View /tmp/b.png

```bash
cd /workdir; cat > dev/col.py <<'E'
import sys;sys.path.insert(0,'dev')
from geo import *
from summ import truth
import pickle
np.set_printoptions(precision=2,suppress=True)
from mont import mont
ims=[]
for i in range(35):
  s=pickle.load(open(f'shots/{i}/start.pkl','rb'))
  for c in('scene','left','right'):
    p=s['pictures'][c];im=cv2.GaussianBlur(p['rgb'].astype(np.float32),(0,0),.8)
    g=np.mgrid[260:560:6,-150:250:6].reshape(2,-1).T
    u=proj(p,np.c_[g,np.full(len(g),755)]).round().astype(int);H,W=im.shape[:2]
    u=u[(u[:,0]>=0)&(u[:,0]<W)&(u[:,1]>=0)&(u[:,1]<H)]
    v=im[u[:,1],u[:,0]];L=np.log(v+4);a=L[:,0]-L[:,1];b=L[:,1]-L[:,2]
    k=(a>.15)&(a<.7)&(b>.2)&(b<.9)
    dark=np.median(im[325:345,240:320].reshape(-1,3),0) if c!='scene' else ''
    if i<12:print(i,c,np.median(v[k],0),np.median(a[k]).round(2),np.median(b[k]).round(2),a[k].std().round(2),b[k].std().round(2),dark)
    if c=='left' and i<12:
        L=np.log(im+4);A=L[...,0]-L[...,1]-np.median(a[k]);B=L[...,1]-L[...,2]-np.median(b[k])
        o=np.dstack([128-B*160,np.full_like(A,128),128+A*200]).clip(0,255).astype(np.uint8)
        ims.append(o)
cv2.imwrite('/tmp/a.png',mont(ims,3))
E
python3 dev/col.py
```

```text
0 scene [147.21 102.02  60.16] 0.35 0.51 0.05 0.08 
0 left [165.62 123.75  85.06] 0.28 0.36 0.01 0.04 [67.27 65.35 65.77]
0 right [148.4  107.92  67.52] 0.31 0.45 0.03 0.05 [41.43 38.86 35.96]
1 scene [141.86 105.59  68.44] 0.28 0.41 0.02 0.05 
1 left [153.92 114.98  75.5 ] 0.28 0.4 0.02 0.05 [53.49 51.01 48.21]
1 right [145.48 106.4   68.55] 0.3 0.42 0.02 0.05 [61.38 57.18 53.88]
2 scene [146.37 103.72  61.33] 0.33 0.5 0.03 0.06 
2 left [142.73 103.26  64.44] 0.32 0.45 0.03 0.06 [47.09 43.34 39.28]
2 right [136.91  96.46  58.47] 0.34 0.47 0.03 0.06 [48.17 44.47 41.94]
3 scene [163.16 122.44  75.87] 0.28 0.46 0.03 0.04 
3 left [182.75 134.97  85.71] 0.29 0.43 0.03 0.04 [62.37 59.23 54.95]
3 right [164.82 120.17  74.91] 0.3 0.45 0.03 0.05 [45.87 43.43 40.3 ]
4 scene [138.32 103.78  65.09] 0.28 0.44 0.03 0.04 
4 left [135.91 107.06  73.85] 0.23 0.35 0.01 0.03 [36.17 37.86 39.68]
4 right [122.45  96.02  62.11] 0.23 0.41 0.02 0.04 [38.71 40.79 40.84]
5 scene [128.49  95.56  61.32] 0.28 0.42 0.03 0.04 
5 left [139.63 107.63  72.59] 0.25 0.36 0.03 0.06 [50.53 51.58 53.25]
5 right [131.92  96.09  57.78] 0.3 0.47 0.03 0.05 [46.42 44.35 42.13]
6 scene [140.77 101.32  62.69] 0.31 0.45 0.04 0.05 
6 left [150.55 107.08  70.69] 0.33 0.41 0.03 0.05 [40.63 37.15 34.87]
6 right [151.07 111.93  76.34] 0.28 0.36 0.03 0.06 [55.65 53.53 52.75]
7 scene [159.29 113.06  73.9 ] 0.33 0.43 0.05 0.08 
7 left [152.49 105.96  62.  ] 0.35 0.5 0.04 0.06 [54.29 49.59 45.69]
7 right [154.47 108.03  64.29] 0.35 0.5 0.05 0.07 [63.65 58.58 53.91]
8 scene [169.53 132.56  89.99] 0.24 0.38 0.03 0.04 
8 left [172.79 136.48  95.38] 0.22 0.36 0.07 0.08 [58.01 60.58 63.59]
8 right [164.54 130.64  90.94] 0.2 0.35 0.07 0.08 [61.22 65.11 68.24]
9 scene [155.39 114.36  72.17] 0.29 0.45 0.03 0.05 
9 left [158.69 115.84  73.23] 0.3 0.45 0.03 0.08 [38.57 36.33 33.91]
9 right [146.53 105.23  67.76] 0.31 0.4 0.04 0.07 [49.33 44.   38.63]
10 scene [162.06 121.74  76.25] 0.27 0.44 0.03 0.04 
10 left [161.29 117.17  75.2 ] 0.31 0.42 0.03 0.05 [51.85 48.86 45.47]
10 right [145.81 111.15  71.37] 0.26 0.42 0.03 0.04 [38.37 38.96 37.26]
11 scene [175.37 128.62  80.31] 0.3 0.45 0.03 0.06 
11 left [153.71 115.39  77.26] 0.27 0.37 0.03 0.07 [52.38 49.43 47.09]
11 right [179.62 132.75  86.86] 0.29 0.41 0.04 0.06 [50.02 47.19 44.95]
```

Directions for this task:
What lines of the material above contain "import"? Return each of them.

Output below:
import sys;sys.path.insert(0,'dev')
from geo import *
from summ import truth
import pickle
from mont import mont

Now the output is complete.